Is there a reason not to use X-ray for everything now? Dental and veterinary X-ray systems are under $1000 on Alibaba.

If you're stitching images together, that solves one of the primary problems with using these x-ray systems for semiconductor analysis.


I'm not sure of the physics reason why, but X-ray images don't have the resolution. You would think they would because X-rays have a much shorter wavelength, but I think it has to do with the fact that you're dealing with a point source and relying on materials to absorb the X-rays. So, with an X-ray, what you're seeing are projected shadows some distance away from the thing you're imaging. Those shadows are also convolved with all the layers between the layer of interest and the sensor, so, you get all the metal layers interacting with the light making it even harder to see a single metal layer.

Thus to get a high resolution of individual slices, you have to do something like ptychograpy or CT scanning, where you move the light source around to get a better idea of what's doing the absorption. These types of scanners are substantially more expensive than a dental X-ray.


Slight variations of contrast seem like they could be easily countered by stacking all pictures and averaging them. The strongest signal will be that which is present on each image, that is the brightness variation. Afterwards smooth out as needed and subtract from every image before stitching.

I'm surprised it wasn't mentioned, was it tried and found insufficient?


Actually there is some image stacking and averaging happening because there's a lot of overlap between the images, and some trials were done with 4x oversampling and averaging.

Probably the next thing to do is to put a diffuser on the LEDs to improve the uniformity of lighting. I think some of the hot-spotting has to do with the radiation pattern of the LED itself, if you just look at it on a blank sheet you can see a bit of a halo on the pattern.
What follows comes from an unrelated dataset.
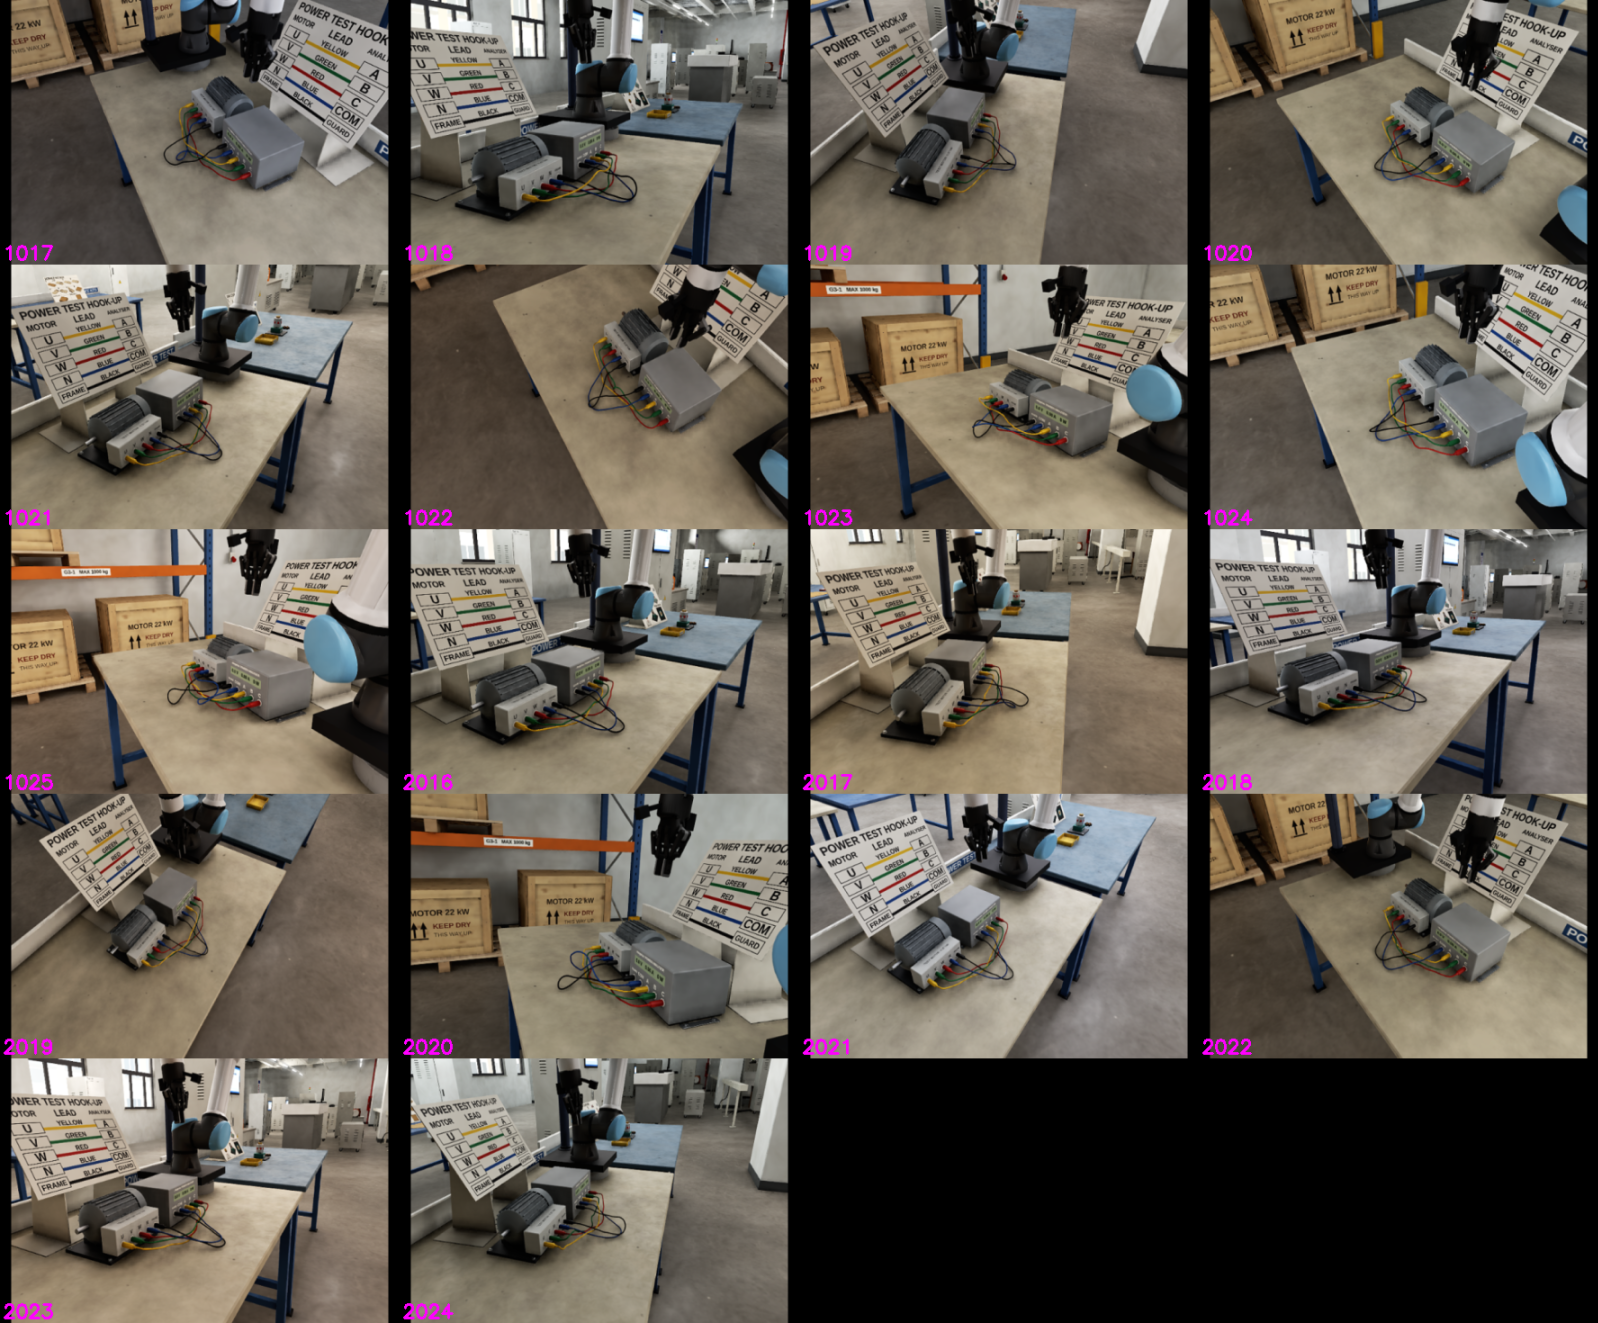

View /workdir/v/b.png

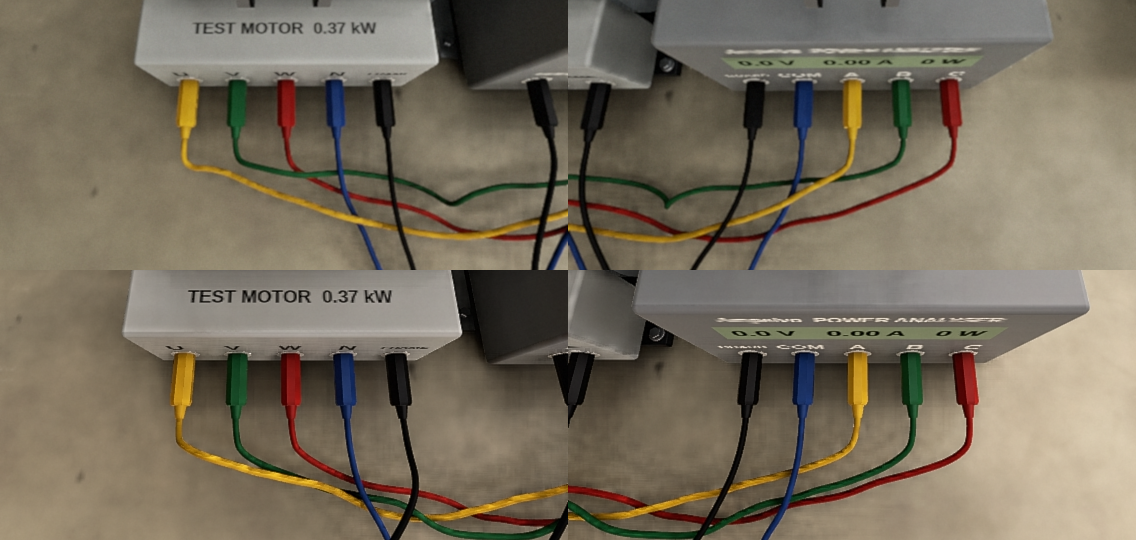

wait, wasn't automated image stitching solved like decades ago? hugin, autopano, microsoft ICE...

The post has a section addressing this:

> At first one might think, “this is easy, just throw it into any number of image stitching programs used to generate panoramas!”. I thought that too.

> However, it turns out these programs perform poorly on images of chips. The most significant challenge is that chip features tend to be large, repetitive arrays.